Фабеля подхватила толпа и вынесла на улицу. Кругом бушевало веселье, и Фабель вдруг понял, что отделился от группы полицейских и слился с прохожими. Ночной воздух не только не отрезвил его, а, наоборот, оживил старые страхи, что он теряет над собой контроль.
— А я уже боялась, что мы вас потеряли… — Он обернулся и увидел рядом Тансу. — Наверное, нам лучше найти какое-нибудь место поспокойнее. Но сначала я настаиваю на старинном обычае «бабьего» четверга и требую поцелуя…
— Ну что ж, — отозвался Фабель с улыбкой, — закон есть закон… — Он наклонился, чтобы чмокнуть Тансу в щечку, но она взяла его лицо в ладони и притянула к себе. Он ощутил у себя во рту ее язык.
Глава двенадцатая
24–28 февраля
Мария очнулась, увидела свет и почувствовала себя замерзшей и разбитой. Все клеточки тела ныли так, будто на натянутых струнах тела исполнялось бесконечное глиссандо, а потом на передний план выступила боль от раны на голове, еще не зажившей после удара пистолетом. Сначала ей показалось, что они снова включили холодильник, но потом поняла, что это просто реакция организма на перенесенные мучения. Для Марии холод не был признаком смерти — он означал, что она по-прежнему могла чувствовать, а значит, была жива.
Ее удивило спокойствие, с которым она призналась себе, что им удалось добиться своего. Она отдавала себе отчет, что в ней что-то изменилось, что теперь она мыслила по-другому. Она лежала и думала о Марии Клее как о ком-то постороннем, а не о себе. Возможно, Мария Клее действительно умерла, но то, во что или в кого она превратилась, намеревалось выжить любой ценой. Она лежала в пустом холодильнике, покрытая синяками и надломленная, и думала о том, что единственная возможность выжить заключалась в отказе от собственного «я» и направлении всех внутренних ресурсов на поиск выхода из создавшейся ситуации.
Мария с трудом поднялась на ноги, обернулась в одеяло и подошла к тяжелой входной двери холодильника. Она прижалась головой к ее холодной стальной поверхности, но та оказалась слишком толстой, чтобы пропускать какие-то звуки из соседнего помещения. Она медленно обошла помещение, стараясь найти хоть что-нибудь, способное послужить оружием, но не нашла ничего подходящего. Но даже если бы поиски и увенчались успехом, то это импровизированное оружие вряд ли могло представлять хоть какую-то опасность для Носа с пистолетом в руке. Мария вернулась к матрасу и села, продолжая размышлять. Они по-прежнему ее кормили. Значит, Витренко она зачем-то нужна живой, хотя и не исключено, что всего лишь на несколько дней. Она осторожно потрогала вздувшуюся на голове шишку, чтобы напомнить себе, что ее благополучие никого здесь не волновало. Она была заложницей. Лучшего места для заключения и не придумать: ее — как кусок мяса! — сунули в холодильник, чтобы сохранить до тех пор, пока она не понадобится.
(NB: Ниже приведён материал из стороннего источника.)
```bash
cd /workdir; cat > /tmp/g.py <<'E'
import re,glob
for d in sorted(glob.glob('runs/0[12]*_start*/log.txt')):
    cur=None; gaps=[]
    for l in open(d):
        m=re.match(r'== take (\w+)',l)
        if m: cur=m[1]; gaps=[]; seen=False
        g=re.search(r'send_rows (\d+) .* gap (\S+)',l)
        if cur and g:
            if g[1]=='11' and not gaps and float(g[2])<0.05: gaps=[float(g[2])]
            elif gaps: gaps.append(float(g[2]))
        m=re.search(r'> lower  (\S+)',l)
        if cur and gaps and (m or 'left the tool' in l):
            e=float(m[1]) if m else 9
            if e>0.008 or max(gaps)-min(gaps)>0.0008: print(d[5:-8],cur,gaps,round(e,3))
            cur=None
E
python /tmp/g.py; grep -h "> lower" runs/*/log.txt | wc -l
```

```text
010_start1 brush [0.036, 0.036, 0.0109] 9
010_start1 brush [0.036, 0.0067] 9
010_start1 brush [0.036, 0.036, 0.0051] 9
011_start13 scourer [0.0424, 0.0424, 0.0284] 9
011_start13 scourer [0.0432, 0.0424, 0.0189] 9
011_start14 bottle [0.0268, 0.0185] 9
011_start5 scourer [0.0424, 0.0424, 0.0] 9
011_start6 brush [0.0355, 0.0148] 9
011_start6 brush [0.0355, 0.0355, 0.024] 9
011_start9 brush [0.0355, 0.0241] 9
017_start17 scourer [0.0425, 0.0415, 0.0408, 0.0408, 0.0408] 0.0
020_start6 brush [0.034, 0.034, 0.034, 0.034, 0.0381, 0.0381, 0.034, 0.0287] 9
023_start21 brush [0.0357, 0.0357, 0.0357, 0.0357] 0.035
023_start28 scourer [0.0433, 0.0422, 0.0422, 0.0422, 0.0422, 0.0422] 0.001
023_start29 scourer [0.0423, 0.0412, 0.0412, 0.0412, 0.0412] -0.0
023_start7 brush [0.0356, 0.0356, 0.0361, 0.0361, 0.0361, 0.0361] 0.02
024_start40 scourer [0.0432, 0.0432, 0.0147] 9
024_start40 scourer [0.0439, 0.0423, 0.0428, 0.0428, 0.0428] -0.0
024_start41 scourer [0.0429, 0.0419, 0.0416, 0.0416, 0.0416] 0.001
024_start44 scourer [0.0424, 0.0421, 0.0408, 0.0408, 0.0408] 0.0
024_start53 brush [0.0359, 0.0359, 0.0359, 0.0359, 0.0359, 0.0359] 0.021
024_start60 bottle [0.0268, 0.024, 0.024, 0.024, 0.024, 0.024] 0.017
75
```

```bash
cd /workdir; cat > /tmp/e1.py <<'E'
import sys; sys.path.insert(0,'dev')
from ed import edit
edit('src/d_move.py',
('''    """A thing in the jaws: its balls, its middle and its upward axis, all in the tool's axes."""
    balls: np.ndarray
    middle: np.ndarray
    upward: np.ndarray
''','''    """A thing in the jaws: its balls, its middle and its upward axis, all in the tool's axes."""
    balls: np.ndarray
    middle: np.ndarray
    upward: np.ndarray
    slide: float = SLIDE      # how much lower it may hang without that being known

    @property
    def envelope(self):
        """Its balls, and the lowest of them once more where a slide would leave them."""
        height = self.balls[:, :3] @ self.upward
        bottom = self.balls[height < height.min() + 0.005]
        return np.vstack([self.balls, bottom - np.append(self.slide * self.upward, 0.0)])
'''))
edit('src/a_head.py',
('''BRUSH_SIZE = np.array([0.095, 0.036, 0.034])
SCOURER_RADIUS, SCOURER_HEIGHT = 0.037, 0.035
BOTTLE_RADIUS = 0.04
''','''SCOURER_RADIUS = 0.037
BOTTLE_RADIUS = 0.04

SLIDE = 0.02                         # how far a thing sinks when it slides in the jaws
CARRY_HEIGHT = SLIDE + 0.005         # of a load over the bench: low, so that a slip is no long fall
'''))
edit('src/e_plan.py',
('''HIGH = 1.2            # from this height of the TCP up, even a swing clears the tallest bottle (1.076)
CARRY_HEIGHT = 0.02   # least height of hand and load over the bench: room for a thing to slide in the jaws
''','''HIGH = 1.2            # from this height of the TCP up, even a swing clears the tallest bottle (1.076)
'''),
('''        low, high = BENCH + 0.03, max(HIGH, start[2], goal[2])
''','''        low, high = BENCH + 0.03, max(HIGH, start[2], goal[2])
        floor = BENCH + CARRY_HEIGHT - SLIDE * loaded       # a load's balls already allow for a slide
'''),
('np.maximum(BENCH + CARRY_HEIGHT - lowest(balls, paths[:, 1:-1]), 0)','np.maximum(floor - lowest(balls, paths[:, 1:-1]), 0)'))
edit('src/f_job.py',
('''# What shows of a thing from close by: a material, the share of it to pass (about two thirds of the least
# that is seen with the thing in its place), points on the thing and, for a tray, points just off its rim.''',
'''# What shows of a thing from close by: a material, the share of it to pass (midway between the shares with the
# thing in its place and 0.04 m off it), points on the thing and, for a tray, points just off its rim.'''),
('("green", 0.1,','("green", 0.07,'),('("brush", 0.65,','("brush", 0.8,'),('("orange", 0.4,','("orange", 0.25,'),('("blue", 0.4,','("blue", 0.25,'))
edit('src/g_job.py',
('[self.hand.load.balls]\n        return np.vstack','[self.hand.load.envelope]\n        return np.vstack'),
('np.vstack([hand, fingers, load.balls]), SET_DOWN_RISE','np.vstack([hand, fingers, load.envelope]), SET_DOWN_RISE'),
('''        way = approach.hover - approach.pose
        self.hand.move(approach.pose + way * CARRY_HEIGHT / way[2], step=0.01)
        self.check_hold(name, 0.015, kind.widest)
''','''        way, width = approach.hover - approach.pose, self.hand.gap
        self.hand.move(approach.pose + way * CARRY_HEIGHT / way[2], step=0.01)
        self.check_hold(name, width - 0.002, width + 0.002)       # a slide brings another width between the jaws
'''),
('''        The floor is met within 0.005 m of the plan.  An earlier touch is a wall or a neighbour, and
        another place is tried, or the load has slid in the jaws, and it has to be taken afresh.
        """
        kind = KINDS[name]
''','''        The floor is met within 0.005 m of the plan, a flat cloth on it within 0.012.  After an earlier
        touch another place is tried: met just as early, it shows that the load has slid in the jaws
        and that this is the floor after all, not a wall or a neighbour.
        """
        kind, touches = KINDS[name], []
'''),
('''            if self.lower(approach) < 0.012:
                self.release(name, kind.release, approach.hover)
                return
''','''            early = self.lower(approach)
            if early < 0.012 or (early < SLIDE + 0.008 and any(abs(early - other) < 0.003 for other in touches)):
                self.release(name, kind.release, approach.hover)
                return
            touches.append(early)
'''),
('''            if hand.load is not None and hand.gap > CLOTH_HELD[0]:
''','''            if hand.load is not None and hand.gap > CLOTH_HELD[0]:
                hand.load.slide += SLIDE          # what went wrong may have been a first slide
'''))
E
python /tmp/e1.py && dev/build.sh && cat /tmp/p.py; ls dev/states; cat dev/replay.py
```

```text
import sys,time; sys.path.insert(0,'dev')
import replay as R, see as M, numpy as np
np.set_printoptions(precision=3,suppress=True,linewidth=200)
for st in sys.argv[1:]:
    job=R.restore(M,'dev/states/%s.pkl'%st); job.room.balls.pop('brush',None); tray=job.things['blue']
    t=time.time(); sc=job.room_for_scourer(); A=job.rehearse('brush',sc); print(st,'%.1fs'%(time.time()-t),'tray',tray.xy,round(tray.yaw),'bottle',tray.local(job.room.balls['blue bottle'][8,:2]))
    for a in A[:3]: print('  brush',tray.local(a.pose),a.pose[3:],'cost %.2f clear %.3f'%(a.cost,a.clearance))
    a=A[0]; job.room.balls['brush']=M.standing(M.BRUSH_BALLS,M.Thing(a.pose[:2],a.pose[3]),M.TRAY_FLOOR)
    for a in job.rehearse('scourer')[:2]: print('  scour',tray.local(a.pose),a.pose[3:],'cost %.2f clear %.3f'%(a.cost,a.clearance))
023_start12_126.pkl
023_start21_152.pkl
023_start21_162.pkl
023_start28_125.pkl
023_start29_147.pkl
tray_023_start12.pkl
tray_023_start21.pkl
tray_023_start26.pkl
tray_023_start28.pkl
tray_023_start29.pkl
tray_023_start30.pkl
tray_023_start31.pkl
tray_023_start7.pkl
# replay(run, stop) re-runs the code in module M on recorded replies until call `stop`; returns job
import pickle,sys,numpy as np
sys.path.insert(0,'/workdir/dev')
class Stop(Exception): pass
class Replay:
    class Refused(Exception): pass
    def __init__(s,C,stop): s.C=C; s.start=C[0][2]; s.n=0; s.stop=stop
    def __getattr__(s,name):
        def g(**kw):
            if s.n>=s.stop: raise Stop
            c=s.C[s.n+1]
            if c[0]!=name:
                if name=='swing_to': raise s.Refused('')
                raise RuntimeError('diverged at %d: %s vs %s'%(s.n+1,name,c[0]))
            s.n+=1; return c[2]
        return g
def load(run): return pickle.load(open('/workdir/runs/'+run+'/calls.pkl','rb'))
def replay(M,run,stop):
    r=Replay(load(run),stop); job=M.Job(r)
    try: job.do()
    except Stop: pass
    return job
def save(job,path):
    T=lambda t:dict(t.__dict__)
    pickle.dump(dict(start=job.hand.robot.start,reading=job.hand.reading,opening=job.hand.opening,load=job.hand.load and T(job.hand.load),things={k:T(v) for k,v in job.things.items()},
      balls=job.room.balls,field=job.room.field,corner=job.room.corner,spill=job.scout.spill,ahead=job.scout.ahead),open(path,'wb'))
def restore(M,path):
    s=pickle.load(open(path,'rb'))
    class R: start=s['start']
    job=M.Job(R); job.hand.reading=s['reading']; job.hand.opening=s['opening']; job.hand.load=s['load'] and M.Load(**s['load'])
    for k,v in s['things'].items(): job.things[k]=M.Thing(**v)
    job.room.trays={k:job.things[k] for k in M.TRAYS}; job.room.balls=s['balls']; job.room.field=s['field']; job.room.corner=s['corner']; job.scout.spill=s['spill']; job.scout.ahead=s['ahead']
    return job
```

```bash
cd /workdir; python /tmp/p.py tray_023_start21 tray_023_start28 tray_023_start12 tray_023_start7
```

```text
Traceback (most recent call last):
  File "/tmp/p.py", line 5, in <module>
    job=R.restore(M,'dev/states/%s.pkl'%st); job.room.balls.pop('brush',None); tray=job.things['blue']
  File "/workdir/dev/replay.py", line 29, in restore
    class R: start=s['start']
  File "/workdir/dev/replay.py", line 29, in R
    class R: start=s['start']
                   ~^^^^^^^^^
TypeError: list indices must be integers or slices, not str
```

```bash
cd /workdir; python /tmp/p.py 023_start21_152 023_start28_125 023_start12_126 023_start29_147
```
В следующий раз еду принесла Ольга Сарапенко. Потом Нос. Наверное, они дежурили по очереди и сменяли друг друга. Если ей и суждено попытаться спастись, то это надо сделать в смену стервы Сарапенко. Мария понимала, что против Носа у нее нет шансов. Однако и возможность справиться с Сарапенко казалась тоже довольно призрачной, тем более что Мария была далеко не в лучшей физической форме. Однако за годы работы в отделе по расследованию убийств Мария четко уяснила одно: любой человек может убить другого. Дело было не в силе, а в настрое и готовности пойти на все.
Мария понимала, что если Витренко и собирался использовать ее в качестве козыря, то все равно не оставит ее в живых. А когда надобность в ней отпадет, он совершенно спокойно лишит ее жизни способом, соответствующим его извращенному пониманию справедливости. Ее смерть будет медленной, мучительной и ужасной. Она усилием воли заставила себя вернуться к своему нынешнему положению. Она избежит участи, уготованной для нее Витренко, и не важно, удастся ли ей действительно сбежать или она погибнет при попытке к бегству.